The second is to build a mining city policy consortium around the common scientific issues of sustainable development. On the one hand, we will adhere to the combination of central planning and local responsibilities, fully mobilize local authorities to optimize the high-quality economic development environment of mining cities and improve the allocation capacity of input and output factors; on the other hand, we will promote the establishment of joint research centers and other resource condition platforms among mining cities, carry out joint tackling of key technologies common to the sustainability of mining cities, and encourage and support the formulation of joint sustainability policies and measures among regions.
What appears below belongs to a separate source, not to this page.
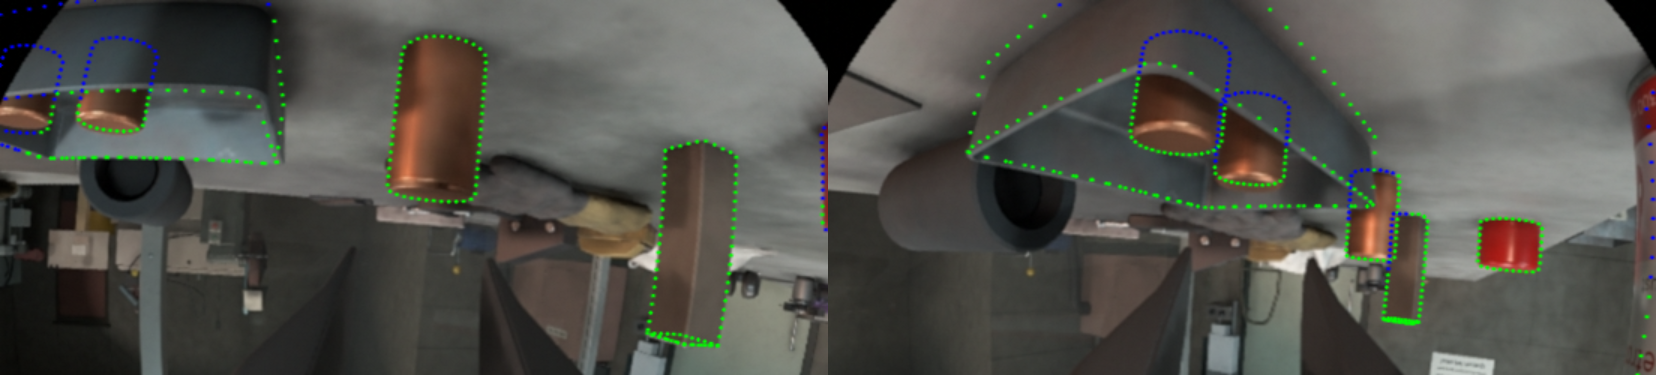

The third is to coordinate the high-quality input–output allocation of mature, renewable, declining and growing mining cities. On the one hand, it is necessary to improve the development and utilization efficiency of resource elements of different types of mining cities and accelerate the conversion of new and old kinetic energy. On the other hand, at the top-level design level, the allocation of high-quality input and output of the mining city economy needs to be prioritized to declining cities, adhere to the combination of “blood supply” and “hematopoiesis”, and continuously improve the resource agglomeration function and ecological environment of declining mining cities to improve the economic high-quality input–output allocation capacity of declining mining cities.
Finally, it is necessary to optimize the mutual aid mechanism of different types of mining cities and explore and establish a perfect support mechanism of mature mining cities to grow and regenerate mining cities in order to promote the reasonable flow of talent, technology and funds to grow declining mining cities.